Вы ведь тоже интересуетесь именно этим, не так ли?
Глория кивнула. Новая порция рыданий уже душила ее, готовая
прорваться наружу.
Она залпом опорожнила бокал, уронила его, опуская на стойку, кое-как,
не считая, швырнула деньги (у бармена челюсть отвисла, когда он подсчитал
выручку) и бросилась прочь.
23
Шерил Энн уже хорошо перевалило за тридцать, но выглядела она намного
свежее.
Сейчас она томилась от того, что ей было не с кем поговорить.
Казалось бы - какая мелочь, но Шерил Энн страдала от вынужденного молчания
по-настоящему. Она была из тех, кто не умеет копить слова и чувства в душе
- там для них было слишком мало места. Все, что приходило ей в голову,
должно было тут же выплеснуться наружу, но подруга и компаньонка не
вовремя подхватила простуду и бросила Шерил Энн посреди пути изнывать от
невозможности высказаться.
Короче, явно одинокая и к тому же плачущая девушка, ворвавшаяся в
помещение женского туалета и ставшая вытирать глаза у того же зеркала, где
Шерил Энн наводила марафет, послужила для нее сущей находкой.
- Брось, подруга, - словно они всегда были знакомы, уверенно
обратилась к ней Шерил Энн. - Чего ты плачешь? - она искоса наблюдала за
Глорией, не прекращая орудовать брасматиком. - Можешь мне не отвечать.
Женщина может плакать только по двум причинам: из-за мужчины или из-за
денег. Так из-за чего плачешь ты?
- Из-за мужчины, - с трудом выдавила Глория, и все ее старания
успокоиться и привести себя в приличный вид пошли насмарку: слезы хлынули
с новой силой.
- Понятно, - сочувственно закивала Шерил Энн. Она была довольна, что
добилась своего: "подруга" включилась в разговор. - Так что же он
натворил? Бросил? Уехал, не сказав ни слова?

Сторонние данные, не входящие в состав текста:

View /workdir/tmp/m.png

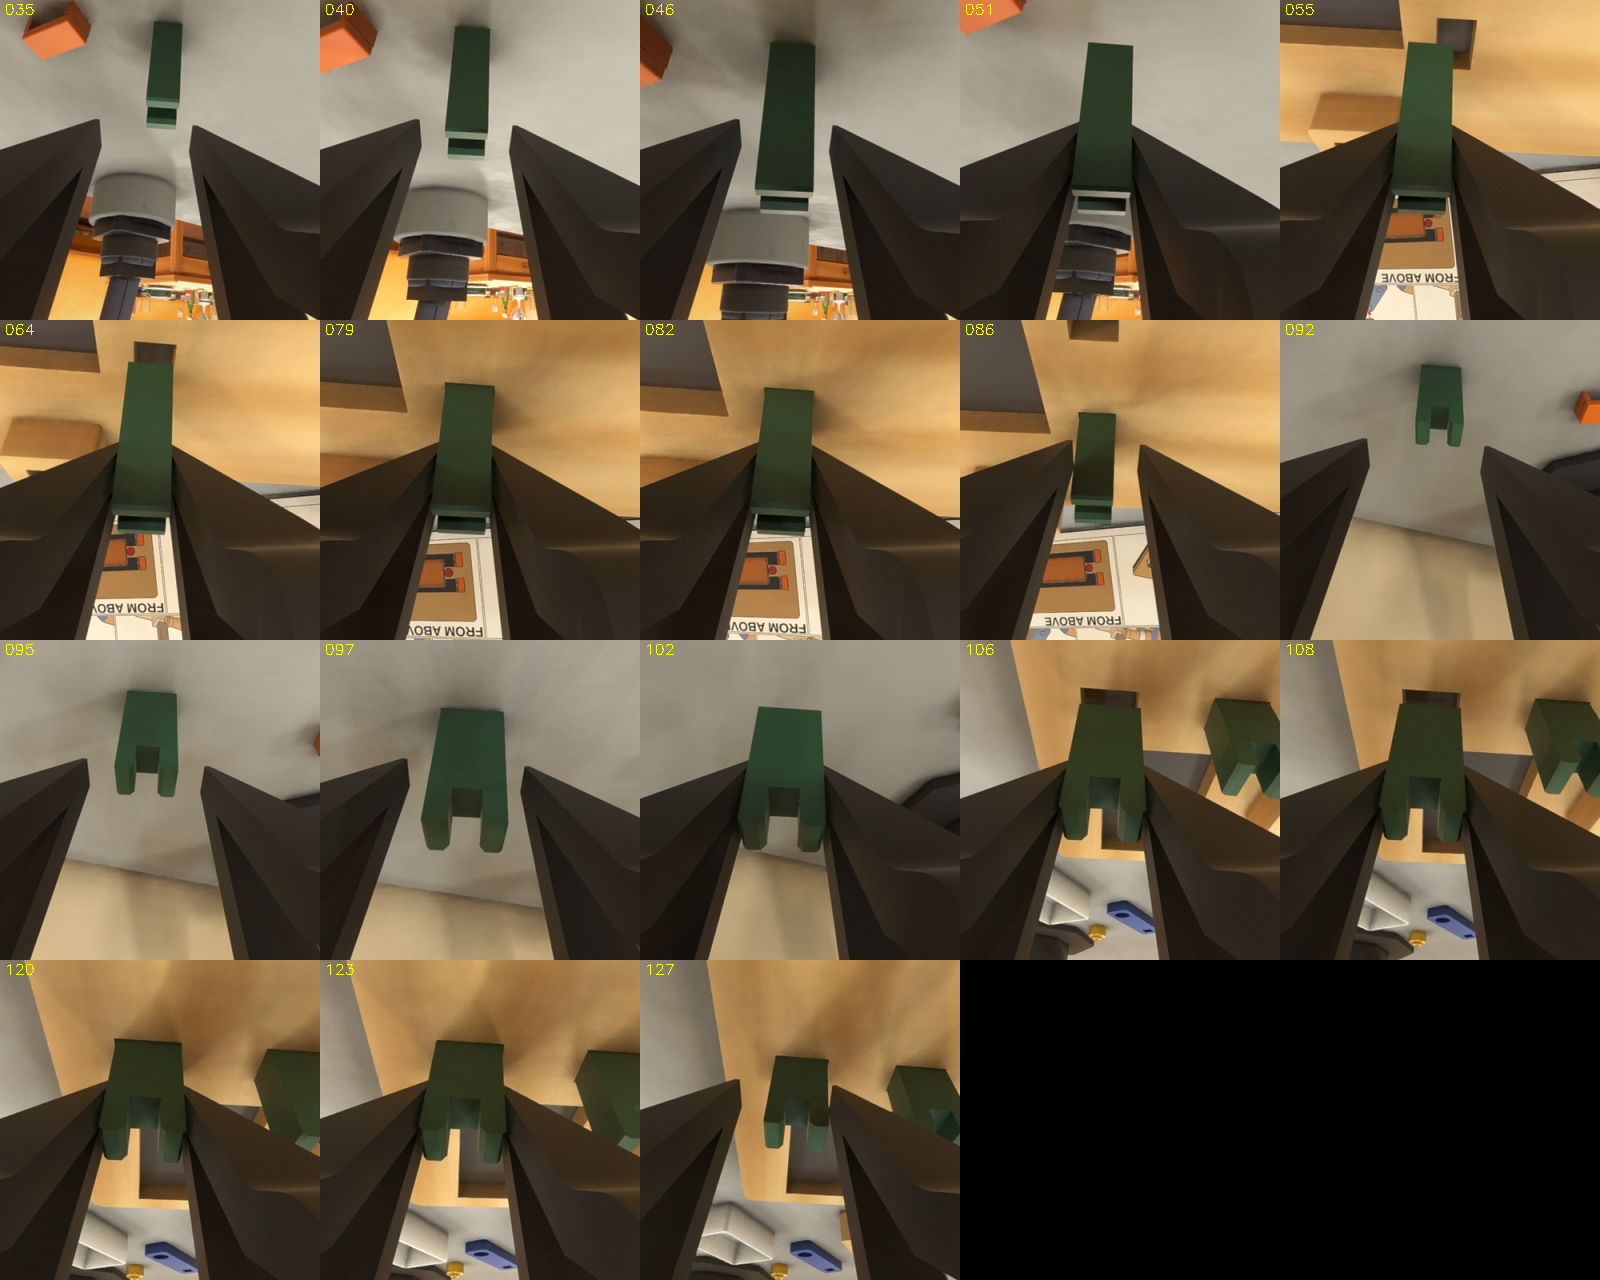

Шерил Энн знала все. Во всяком случае, жизненный опыт позволял ей
верить в эту свою способность. И, самое удивительное, в подавляющем
большинстве случаев Шерил Энн все-таки попадала в самую точку.
- Нет, - всхлипнула Глория, водя по лицу мокрым платком. - Он ушел.
Исчез.
Шерил Энн понимающе кивнула.
Что поделать, и в ее жизни мужчины не раз "исчезали". И не только в
ее - почти каждая из ее многочисленных подруг в свое время плакалась о том
же самом.
- Ну и не реви, - Шерил Энн принялась складывать брасматик, тени и
помаду обратно в косметичку. - Они все такие. Мужчины все одинаковые.
Вернется...
От последнего слова Глорию передернуло. Заметив это, Шерил Энн
поспешила продолжить:
- А если нет - ему же хуже. - Теперь оставалось только поправить
прическу и перейти, наконец, к своей любимой теме - о себе. - Меня вот
тоже бросили. А я и не грущу - больно надо... Может, выпьем?
- Да, выпьем! - быстро согласилась Глория.
Больше всего на свете ей хотелось сейчас напиться до беспамятства.
"Вернется... вернется... - крутилось в ушах подлое эхо. - Ему же
хуже... вернется".
А перед глазами все мелькали и мелькали бессовестные газетные
заголовки.
- Ну так пошли, - Шерил Энн пару раз взмахнула расческой, захлопнула
сумочку и подмигнула своему отражению.
Она была довольна собой. Вот если бы удалось еще утешить и вразумить
эту глупую девочку - день ни в коем случае нельзя будет назвать
потерянным.
А там, глядишь, и мужчинка какой-нибудь нарисуется на горизонте...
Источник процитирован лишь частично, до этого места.